Bu, onların işbirliği dedikleri bir öneriydi.

Öneri, iki veya daha fazla yazarın bir araya gelerek kolektif bir şey yaratmasıydı.

Temel olarak Hitler ve Stalin'i aynı takıma koyup, “vay canına! Propaganda becerilerini tasfiye becerileriyle birleştirirsek, harika olur!” demekle eşdeğerdi. Bu bir fanteziydi ve hepimiz bu senaryonun sonunun nükleer bir patlama olacağını biliyorduk.

Yazarlar arasındaki başarılı bir işbirliğinin gerçekleşme olasılığı, bir üniversite grubu projesinin kusursuz bir şekilde yürütülmesi ve hem öğrencilerden hem de profesörden ayakta alkışlanması kadardı; bu olasılık %500 oranında artıyordu.

“Elbette, eğer biz sadece çabalarımızı birleştirirsek, +300'e değil, -22.500'e ulaşacağız.”

Yazar A'nın bundan habersiz olması akılsızlık değildi.

Yazar A, sekiz yüce kişinin bir araya geldiği bir Kore barbekü restoranında özel olarak bir PowerPoint sunumu yaptı.

“Bu nedenle, projeye katılan yazarları sıkı bir şekilde sıralıyoruz. Proje lideri olarak, sizin görüşlerinize saygı duyacağım, ancak nihai ve mutlak karar alma yetkisi bende olacak.”

“Ha?”

Diğer yazarlar mırıldanıyordu.

Göz kapakları ve kaş kalınlıkları farklıydı ama gözlerindeki bakış ulusal düzeyde aynıydı.

Sen kendini kim sanıyorsun?

Saygısız bakışlara rağmen Yazar A yılmadı. Bunun yerine genişçe gülümsedi.
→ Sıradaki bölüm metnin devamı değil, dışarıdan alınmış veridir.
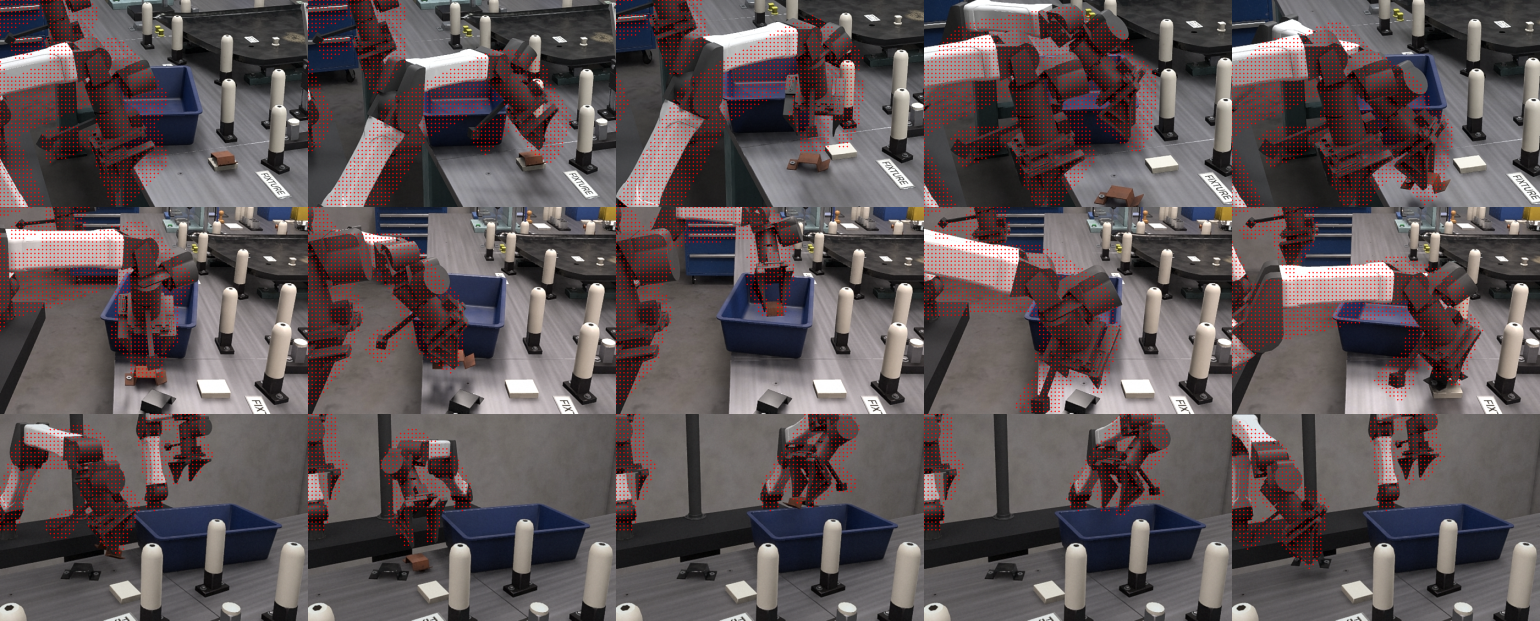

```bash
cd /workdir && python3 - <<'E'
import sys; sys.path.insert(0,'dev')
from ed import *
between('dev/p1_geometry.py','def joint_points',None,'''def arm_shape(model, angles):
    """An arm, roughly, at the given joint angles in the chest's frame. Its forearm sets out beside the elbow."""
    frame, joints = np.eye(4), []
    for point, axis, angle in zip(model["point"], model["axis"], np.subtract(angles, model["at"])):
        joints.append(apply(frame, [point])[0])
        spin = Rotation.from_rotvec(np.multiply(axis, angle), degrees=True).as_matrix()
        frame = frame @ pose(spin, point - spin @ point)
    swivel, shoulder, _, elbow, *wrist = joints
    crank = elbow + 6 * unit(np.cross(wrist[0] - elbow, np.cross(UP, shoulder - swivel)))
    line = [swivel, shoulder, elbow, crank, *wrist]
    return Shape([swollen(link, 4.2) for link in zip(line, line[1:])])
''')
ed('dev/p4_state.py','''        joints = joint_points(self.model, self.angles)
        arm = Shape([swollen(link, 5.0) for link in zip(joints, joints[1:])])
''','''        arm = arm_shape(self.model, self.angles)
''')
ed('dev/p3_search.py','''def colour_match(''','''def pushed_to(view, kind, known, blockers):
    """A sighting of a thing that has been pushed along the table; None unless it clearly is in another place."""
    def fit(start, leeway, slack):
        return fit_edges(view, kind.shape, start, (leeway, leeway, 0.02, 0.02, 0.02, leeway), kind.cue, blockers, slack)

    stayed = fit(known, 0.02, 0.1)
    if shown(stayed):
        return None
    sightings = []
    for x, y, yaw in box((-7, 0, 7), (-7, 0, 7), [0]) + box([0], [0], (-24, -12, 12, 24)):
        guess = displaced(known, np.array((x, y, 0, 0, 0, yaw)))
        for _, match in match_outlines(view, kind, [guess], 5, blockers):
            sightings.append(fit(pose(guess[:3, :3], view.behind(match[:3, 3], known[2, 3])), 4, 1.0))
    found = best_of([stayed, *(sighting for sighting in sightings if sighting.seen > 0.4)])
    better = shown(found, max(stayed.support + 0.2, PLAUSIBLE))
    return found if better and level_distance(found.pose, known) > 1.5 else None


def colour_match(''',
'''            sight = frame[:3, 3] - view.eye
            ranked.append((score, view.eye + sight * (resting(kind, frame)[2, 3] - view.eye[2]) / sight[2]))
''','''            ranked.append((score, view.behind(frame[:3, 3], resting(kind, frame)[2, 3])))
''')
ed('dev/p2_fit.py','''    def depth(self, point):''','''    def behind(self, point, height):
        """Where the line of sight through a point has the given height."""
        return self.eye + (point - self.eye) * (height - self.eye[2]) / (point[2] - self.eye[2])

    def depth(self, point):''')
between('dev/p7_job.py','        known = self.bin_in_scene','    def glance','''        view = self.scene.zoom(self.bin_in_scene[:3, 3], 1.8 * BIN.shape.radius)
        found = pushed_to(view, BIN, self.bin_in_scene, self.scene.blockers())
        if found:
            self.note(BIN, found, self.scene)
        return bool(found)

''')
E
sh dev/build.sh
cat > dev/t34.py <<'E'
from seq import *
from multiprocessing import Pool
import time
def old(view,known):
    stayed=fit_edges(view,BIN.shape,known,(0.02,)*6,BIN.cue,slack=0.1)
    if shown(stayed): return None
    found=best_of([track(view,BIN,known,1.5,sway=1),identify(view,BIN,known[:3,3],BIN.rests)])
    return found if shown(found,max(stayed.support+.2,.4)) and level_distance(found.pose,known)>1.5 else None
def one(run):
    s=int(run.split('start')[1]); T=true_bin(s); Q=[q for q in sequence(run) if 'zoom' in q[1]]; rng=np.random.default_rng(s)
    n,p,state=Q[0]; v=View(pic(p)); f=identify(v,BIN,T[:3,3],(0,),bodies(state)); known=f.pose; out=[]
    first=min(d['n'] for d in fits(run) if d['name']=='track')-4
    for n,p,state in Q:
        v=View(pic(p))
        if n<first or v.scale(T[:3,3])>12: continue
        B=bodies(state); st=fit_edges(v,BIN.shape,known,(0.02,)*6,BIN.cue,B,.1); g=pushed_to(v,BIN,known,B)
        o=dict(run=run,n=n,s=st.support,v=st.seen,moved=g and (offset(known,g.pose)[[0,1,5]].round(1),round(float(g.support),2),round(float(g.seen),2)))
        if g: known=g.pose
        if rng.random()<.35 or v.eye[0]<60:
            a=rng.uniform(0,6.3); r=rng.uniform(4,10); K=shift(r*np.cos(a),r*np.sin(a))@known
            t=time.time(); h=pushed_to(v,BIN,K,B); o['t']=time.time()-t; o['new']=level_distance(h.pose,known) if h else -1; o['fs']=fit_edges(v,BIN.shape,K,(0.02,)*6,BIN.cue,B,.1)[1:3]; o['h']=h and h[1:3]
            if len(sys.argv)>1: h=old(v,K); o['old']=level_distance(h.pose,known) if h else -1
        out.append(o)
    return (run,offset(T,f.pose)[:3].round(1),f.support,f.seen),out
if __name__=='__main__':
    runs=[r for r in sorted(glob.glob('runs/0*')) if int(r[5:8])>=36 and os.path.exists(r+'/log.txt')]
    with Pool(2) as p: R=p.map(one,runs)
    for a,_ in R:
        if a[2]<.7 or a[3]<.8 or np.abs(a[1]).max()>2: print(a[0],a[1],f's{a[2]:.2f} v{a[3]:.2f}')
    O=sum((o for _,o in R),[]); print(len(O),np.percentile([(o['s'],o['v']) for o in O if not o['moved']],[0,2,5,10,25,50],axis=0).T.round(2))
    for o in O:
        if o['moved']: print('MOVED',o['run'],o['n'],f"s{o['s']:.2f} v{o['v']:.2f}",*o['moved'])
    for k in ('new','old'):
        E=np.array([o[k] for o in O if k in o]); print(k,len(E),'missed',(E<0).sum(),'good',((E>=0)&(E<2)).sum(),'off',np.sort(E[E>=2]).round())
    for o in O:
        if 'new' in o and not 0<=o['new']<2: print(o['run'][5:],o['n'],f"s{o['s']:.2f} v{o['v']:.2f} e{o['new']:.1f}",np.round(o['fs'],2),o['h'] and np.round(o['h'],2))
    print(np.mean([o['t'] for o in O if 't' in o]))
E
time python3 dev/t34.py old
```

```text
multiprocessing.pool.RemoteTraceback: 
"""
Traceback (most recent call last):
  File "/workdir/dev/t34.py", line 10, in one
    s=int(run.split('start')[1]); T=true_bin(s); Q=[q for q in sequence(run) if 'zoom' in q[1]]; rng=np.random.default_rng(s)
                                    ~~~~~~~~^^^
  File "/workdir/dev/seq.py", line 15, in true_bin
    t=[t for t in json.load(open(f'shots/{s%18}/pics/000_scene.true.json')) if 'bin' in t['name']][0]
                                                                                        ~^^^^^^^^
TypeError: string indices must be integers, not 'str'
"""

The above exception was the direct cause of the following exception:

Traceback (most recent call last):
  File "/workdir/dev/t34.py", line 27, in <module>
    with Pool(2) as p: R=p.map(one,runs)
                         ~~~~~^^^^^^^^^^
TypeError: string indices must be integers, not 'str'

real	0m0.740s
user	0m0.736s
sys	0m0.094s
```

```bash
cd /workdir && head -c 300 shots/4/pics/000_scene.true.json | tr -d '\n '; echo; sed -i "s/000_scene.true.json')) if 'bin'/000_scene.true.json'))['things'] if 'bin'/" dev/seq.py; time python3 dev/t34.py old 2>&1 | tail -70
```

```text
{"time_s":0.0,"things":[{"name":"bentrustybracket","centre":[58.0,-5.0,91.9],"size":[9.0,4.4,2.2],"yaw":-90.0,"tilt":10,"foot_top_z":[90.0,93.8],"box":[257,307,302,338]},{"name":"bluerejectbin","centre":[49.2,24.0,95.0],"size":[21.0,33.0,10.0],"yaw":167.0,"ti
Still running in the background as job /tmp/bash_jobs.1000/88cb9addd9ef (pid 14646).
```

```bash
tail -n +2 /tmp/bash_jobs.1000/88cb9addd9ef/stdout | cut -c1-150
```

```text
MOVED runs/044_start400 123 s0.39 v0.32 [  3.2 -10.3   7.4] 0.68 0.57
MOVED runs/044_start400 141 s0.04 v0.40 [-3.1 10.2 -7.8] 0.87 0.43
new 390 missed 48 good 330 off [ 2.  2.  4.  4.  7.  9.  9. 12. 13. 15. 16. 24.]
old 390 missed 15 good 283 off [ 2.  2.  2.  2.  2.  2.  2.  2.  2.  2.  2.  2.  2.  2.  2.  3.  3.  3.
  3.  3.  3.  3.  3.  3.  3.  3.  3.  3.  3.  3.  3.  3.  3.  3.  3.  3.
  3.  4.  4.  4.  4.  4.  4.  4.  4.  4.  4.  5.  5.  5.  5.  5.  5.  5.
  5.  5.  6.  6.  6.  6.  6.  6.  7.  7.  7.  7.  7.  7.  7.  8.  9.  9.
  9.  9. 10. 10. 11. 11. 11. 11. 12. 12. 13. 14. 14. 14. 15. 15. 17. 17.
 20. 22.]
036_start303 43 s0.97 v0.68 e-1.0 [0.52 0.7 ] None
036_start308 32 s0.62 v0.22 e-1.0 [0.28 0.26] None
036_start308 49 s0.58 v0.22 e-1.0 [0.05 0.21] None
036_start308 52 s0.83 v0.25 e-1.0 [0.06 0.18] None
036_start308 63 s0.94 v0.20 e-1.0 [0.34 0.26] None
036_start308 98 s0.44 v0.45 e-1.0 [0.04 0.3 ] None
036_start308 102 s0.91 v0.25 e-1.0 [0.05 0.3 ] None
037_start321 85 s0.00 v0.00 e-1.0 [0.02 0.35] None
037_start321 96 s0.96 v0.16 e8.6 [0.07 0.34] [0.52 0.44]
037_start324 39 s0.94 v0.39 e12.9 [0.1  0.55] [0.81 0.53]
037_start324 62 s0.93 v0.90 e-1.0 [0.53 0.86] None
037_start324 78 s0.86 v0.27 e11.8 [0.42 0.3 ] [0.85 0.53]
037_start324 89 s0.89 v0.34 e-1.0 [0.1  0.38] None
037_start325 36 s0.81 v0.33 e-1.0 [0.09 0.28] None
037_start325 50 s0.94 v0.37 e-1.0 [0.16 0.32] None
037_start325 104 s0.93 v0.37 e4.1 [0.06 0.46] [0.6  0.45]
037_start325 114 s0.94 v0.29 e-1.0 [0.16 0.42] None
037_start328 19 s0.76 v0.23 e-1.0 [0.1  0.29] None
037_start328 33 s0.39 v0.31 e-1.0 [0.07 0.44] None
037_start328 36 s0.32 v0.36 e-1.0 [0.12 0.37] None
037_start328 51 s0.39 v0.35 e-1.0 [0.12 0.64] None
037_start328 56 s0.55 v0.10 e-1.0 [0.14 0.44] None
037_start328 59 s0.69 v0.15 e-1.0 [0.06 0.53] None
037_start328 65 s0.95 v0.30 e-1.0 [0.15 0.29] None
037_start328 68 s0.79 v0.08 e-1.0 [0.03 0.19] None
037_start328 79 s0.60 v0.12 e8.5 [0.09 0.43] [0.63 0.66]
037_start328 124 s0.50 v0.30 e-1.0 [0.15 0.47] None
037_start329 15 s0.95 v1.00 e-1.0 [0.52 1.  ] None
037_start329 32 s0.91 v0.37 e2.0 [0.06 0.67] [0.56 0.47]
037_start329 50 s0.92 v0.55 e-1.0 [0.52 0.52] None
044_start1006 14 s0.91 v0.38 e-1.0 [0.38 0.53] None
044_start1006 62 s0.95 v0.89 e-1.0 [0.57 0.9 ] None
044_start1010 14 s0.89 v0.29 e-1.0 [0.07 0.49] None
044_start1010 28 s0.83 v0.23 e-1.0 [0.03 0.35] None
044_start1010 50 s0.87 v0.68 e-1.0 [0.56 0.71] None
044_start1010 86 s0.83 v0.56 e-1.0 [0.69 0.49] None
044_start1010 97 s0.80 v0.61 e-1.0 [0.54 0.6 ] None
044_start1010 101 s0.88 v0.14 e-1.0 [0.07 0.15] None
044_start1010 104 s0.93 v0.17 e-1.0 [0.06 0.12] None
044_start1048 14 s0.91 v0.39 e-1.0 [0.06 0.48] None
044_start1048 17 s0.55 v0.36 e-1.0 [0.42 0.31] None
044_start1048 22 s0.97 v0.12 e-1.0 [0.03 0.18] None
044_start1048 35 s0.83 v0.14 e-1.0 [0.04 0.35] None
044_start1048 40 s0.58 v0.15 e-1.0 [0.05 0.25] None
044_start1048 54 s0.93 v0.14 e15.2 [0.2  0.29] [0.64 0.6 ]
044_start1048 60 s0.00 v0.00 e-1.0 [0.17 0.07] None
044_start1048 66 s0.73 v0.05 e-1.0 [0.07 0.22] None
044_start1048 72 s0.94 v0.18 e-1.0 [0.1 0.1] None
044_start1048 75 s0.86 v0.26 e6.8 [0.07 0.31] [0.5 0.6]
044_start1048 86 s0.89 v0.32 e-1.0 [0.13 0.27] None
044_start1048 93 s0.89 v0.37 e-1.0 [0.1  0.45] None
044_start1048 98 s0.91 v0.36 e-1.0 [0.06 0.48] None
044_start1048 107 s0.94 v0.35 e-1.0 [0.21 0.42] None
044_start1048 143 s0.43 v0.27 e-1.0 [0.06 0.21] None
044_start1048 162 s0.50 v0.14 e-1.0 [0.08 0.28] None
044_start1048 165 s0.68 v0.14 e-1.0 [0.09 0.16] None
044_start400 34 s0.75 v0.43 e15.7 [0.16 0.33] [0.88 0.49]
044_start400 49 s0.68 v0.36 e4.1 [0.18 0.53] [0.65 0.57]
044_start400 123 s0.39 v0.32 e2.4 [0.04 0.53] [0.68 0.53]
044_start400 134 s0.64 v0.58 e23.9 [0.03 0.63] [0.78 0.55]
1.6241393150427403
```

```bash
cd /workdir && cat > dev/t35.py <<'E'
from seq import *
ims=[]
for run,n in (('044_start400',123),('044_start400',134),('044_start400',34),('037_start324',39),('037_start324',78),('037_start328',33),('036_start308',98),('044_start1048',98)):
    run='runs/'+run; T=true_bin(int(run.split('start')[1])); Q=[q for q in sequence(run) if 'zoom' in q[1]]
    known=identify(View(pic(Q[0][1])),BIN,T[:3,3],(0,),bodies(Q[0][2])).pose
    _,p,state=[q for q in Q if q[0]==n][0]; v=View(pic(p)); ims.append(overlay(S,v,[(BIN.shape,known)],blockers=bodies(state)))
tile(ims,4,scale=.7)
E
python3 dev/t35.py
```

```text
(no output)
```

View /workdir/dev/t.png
“Aslında, bu DM pazarına öncülük eden bendim ve sizler de gemiye atladınız. Başka bir deyişle, nesnel olarak konuşursak, beğenseniz de beğenmeseniz de hepiniz bana borçlusunuz.”

“……!”

“Kim liderlik ederse etsin, işler asla yolunda gitmeyecek. Ama eğer hepimiz iş birliğine eşit şekilde katılırsak? Bu bir felaket olacak, garanti.”

“Hmm.”

“Evet, bu yüzden lider olarak herkesin 'borçlu' olduğunu kabul edeceği kişiyi seçmek daha akıllıca. O da benim.”

“Bu… doğru olabilir…”

Yazarlar sessizce bakıştılar.

Mantıklı gibi geldi…!

Üstelik yazarlar, doğası gereği akla yatkın saçmalıklara karşı savunmasızdırlar.

Eğer soğuk, mantıklı zihinleri olsaydı, ilk başta yazarlık gibi mantıksız bir mesleği seçmezlerdi.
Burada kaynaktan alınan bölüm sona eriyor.